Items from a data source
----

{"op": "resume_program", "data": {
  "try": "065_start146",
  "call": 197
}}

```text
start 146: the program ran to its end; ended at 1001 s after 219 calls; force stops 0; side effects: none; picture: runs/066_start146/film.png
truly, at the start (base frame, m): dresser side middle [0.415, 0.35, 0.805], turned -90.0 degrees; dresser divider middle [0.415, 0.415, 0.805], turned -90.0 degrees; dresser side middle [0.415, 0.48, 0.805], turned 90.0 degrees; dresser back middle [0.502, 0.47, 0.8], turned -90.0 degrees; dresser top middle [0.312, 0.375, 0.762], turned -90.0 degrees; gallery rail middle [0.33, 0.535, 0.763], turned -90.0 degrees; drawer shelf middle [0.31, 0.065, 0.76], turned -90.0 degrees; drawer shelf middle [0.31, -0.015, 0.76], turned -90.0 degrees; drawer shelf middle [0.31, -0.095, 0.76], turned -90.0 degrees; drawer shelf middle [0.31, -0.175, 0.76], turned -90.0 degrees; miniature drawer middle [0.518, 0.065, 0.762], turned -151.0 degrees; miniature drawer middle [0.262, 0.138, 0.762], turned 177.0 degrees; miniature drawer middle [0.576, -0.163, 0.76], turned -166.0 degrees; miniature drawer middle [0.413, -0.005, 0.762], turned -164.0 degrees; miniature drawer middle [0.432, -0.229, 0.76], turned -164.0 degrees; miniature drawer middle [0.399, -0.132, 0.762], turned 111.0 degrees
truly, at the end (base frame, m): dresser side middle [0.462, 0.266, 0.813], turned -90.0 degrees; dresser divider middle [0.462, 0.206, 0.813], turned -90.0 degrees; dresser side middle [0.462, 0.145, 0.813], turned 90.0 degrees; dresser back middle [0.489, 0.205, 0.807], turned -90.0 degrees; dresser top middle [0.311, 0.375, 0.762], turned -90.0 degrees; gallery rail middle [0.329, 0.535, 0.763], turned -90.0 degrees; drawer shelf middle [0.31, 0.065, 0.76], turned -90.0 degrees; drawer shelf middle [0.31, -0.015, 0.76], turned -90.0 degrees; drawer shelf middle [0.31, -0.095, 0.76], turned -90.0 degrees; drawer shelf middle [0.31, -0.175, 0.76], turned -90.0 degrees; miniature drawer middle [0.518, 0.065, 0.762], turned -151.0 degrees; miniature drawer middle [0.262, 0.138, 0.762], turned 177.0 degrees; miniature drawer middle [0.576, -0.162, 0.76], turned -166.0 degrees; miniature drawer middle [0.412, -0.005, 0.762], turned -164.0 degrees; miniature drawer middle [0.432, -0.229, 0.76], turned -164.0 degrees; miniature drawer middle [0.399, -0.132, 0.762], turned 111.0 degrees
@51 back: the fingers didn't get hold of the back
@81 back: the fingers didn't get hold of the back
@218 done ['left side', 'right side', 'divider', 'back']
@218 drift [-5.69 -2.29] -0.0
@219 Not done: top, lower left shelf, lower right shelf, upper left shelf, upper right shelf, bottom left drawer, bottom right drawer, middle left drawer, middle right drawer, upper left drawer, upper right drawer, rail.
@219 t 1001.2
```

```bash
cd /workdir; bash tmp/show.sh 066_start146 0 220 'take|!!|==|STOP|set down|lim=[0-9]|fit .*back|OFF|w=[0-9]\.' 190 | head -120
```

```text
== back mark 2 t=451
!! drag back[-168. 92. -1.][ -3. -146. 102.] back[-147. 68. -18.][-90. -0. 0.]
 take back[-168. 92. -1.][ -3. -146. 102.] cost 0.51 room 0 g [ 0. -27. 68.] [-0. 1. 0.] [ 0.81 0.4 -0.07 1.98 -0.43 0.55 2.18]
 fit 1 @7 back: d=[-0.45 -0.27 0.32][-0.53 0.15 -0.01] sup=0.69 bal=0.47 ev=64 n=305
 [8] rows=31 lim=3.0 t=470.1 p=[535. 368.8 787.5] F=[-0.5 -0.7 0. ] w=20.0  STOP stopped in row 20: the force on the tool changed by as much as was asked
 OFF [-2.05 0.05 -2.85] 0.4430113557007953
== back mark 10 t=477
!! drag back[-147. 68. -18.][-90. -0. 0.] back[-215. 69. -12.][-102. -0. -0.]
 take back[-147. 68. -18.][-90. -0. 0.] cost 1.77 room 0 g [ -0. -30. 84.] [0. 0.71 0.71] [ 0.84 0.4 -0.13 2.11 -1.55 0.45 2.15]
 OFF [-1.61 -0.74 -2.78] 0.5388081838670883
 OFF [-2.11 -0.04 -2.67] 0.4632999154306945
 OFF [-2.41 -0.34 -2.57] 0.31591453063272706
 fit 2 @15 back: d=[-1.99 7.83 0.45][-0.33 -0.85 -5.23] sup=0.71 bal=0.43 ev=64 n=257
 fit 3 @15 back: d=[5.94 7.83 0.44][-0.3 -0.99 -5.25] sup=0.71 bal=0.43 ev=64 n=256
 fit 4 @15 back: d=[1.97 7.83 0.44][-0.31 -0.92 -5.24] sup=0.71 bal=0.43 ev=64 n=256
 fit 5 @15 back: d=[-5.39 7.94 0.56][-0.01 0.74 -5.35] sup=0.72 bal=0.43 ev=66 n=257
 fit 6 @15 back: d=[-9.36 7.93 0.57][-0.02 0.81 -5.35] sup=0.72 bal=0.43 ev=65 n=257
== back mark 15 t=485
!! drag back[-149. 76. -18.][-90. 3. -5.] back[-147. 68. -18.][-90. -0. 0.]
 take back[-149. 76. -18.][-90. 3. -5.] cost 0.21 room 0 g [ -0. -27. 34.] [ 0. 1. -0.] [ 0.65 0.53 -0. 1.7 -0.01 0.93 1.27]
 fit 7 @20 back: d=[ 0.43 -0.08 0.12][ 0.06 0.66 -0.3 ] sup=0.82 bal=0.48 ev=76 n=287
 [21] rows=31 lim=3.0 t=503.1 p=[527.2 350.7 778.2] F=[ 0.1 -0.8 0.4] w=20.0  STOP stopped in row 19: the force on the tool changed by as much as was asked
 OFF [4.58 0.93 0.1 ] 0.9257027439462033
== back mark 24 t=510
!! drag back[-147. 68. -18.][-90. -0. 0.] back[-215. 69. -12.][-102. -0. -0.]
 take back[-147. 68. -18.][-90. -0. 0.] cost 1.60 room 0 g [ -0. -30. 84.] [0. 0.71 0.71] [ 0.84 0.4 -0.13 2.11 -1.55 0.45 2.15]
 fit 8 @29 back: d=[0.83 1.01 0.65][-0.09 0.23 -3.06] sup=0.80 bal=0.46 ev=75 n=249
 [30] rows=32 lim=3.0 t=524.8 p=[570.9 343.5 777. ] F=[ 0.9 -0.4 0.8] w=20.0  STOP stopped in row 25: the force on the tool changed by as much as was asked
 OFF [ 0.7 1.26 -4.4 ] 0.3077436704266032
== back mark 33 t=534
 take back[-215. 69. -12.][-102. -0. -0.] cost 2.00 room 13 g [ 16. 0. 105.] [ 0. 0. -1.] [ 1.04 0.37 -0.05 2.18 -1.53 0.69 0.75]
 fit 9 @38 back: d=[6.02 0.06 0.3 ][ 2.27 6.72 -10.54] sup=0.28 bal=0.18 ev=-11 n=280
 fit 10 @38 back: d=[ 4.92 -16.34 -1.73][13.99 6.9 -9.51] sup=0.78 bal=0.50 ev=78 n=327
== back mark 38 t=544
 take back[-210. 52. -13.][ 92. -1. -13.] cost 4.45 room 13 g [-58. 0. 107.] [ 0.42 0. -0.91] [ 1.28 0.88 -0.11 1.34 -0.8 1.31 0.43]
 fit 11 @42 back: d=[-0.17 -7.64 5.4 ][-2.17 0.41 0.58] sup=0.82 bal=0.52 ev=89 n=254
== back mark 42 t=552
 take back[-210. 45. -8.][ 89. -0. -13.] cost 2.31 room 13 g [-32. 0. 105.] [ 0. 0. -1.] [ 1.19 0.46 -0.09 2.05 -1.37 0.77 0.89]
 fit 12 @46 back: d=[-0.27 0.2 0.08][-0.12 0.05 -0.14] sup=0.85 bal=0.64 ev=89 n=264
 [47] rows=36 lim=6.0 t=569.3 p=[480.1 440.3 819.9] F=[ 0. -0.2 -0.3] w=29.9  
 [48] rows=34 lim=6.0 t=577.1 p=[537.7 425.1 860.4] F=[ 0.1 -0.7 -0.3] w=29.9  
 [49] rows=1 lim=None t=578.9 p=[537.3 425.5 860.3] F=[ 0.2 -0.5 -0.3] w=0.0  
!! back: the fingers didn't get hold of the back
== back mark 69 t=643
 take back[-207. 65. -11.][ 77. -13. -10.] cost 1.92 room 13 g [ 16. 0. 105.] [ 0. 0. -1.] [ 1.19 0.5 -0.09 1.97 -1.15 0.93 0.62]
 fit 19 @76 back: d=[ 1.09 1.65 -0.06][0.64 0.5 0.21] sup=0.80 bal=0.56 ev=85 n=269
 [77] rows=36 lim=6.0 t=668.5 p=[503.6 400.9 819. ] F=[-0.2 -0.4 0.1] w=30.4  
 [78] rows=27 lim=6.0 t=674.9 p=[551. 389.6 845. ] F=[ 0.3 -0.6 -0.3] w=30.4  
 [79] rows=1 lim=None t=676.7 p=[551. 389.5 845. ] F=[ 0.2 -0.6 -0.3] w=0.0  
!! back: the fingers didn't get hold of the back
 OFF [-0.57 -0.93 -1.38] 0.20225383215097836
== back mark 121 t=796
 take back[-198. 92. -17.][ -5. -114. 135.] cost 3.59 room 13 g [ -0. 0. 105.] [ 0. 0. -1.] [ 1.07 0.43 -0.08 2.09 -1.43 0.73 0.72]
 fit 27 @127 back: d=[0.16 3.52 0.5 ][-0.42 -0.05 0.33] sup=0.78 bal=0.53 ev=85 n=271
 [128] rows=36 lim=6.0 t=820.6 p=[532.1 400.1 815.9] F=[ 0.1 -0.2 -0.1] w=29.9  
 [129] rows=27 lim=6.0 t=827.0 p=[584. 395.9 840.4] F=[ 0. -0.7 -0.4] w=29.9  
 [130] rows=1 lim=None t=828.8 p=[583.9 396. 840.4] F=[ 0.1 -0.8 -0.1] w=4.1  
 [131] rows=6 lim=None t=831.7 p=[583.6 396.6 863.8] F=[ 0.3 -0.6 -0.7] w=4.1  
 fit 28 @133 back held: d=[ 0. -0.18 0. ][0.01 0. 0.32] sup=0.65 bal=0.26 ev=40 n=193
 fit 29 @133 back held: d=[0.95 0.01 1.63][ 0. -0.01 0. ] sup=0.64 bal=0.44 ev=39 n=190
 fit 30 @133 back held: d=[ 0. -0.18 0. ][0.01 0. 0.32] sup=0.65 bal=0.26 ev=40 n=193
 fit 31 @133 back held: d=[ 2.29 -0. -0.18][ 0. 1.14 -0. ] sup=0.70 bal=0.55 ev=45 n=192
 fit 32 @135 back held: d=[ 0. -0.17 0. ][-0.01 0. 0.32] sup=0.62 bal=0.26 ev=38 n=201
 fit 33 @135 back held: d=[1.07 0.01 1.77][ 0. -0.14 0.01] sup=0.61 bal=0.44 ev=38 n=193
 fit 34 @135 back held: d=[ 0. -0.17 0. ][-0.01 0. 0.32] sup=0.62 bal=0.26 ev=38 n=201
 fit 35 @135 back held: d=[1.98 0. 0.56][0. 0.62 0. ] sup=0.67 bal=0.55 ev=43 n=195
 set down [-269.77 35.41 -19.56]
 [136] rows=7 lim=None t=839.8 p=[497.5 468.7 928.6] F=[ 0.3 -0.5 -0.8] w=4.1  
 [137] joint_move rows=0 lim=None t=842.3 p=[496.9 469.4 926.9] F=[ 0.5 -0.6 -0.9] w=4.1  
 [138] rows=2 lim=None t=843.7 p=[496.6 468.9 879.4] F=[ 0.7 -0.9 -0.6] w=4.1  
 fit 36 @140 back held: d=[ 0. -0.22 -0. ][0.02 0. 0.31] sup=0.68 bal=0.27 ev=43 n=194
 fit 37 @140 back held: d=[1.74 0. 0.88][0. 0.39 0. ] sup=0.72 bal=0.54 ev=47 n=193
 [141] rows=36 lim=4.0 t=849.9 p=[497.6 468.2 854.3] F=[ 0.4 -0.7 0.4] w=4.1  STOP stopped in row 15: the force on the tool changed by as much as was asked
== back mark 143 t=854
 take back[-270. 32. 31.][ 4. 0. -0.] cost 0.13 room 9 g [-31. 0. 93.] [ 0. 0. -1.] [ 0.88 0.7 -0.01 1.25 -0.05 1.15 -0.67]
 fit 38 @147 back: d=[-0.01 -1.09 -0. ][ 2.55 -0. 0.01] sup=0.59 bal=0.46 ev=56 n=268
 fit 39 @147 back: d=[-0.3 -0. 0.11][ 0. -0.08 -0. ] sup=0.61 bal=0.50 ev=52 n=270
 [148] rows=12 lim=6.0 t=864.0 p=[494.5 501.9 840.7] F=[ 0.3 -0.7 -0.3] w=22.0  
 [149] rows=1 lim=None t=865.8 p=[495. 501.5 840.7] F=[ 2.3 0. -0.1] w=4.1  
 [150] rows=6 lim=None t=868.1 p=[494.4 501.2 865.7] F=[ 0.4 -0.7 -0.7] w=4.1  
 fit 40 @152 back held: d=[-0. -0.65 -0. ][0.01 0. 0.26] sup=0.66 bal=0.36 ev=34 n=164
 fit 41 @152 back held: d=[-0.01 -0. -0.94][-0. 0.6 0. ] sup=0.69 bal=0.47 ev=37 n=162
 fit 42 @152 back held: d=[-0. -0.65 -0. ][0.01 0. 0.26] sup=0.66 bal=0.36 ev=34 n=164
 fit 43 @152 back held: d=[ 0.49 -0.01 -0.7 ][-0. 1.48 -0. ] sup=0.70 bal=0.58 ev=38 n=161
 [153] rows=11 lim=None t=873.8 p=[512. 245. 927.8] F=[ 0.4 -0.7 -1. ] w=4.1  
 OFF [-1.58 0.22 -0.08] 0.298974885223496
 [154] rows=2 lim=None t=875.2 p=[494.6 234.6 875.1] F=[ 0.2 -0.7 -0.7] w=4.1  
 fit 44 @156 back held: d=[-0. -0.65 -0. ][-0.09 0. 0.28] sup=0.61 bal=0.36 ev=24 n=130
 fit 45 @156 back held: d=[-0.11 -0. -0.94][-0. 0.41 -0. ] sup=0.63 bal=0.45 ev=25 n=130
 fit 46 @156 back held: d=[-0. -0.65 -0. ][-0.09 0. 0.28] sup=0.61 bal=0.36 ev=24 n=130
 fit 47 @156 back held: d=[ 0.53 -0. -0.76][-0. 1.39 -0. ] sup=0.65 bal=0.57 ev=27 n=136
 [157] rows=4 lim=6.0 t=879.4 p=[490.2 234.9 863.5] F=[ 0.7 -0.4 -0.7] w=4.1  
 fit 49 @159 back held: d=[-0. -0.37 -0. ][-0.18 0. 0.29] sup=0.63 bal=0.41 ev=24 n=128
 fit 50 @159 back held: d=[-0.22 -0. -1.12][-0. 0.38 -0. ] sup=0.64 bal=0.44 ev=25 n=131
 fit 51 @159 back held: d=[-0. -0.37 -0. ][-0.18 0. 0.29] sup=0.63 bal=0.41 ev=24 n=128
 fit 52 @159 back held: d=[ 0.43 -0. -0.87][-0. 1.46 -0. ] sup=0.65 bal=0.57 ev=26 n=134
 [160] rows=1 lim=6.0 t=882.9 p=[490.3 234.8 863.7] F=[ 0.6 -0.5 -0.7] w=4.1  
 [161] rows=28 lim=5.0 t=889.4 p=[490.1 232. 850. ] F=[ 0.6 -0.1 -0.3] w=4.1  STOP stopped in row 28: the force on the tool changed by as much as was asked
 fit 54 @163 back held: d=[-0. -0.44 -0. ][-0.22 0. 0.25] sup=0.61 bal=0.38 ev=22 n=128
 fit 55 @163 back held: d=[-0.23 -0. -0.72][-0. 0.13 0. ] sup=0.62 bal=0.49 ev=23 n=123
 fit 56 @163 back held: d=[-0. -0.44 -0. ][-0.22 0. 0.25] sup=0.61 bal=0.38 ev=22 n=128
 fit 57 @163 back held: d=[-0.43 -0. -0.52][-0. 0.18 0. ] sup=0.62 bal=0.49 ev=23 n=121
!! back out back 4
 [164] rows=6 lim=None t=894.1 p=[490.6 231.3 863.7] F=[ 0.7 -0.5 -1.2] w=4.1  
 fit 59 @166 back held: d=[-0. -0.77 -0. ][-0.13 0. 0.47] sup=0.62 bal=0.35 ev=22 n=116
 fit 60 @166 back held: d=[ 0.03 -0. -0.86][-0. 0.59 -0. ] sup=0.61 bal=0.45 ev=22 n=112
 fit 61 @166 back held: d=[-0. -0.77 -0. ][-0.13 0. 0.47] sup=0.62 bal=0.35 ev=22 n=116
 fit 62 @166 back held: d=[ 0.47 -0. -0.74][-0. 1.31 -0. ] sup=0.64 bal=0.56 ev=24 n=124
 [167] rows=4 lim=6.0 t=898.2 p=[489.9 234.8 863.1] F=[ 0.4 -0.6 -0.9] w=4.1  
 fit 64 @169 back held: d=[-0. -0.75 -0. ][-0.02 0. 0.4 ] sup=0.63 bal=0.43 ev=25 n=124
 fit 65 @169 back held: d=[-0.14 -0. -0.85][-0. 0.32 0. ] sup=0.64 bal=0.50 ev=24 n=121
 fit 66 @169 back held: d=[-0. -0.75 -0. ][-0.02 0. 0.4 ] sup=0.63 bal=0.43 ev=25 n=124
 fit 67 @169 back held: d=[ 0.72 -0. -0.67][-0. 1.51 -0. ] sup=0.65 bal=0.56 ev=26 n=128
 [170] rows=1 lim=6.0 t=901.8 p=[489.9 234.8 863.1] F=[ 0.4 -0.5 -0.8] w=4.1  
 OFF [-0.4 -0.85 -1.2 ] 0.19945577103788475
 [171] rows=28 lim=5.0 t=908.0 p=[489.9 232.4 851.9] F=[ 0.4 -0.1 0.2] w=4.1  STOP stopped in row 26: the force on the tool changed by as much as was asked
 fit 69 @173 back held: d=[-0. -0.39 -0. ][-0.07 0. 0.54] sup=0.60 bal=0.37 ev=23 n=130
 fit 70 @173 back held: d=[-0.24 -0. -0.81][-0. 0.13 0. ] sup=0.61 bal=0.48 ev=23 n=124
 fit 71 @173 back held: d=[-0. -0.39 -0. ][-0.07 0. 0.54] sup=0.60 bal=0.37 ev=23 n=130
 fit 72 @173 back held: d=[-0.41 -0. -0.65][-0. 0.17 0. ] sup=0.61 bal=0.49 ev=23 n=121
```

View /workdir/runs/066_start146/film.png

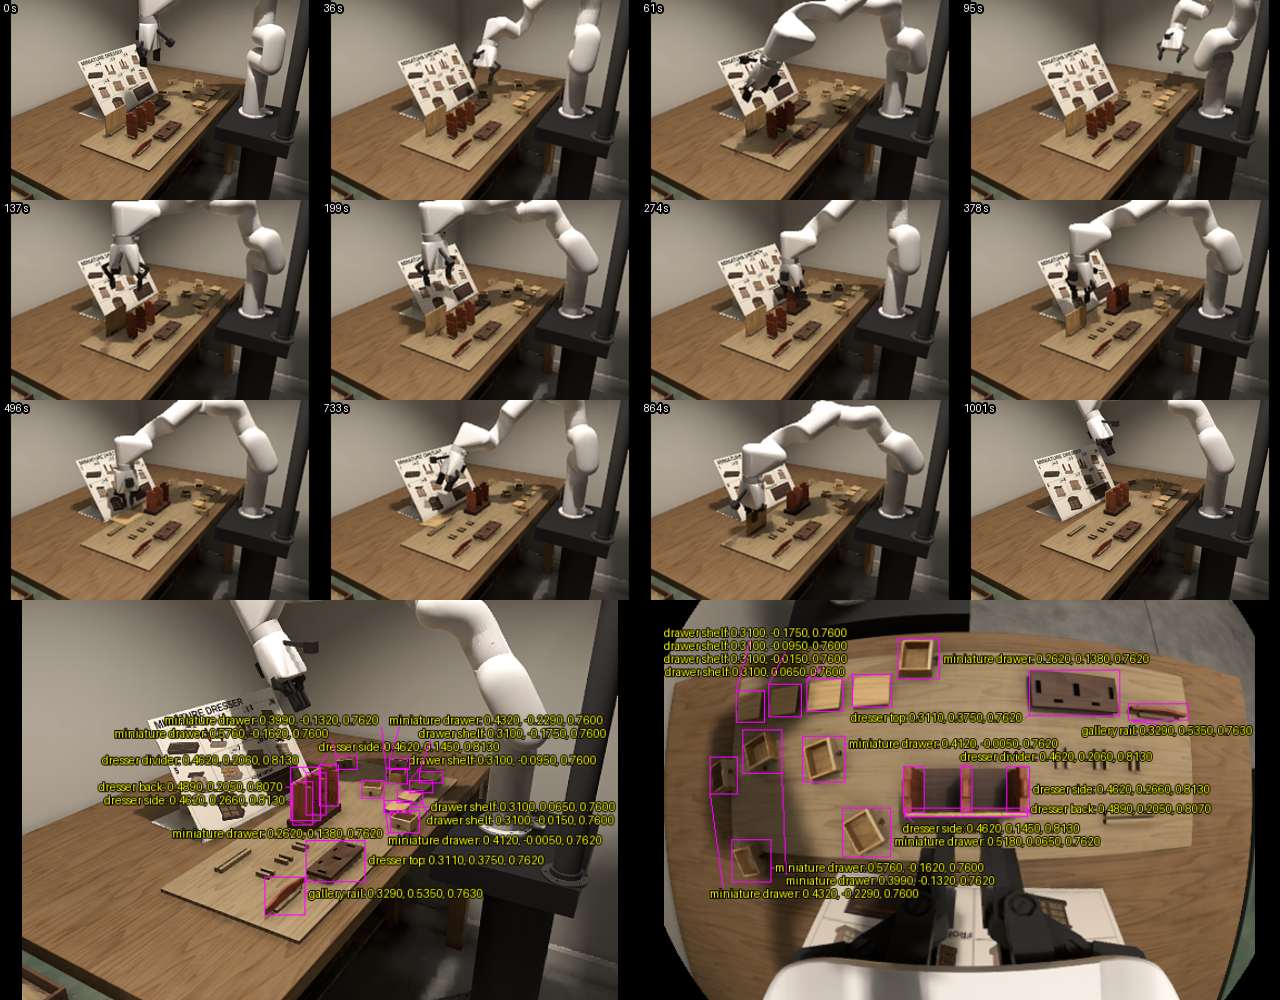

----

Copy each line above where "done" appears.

@218 done ['left side', 'right side', 'divider', 'back']
@219 Not done: top, lower left shelf, lower right shelf, upper left shelf, upper right shelf, bottom left drawer, bottom right drawer, middle left drawer, middle right drawer, upper left drawer, upper right drawer, rail.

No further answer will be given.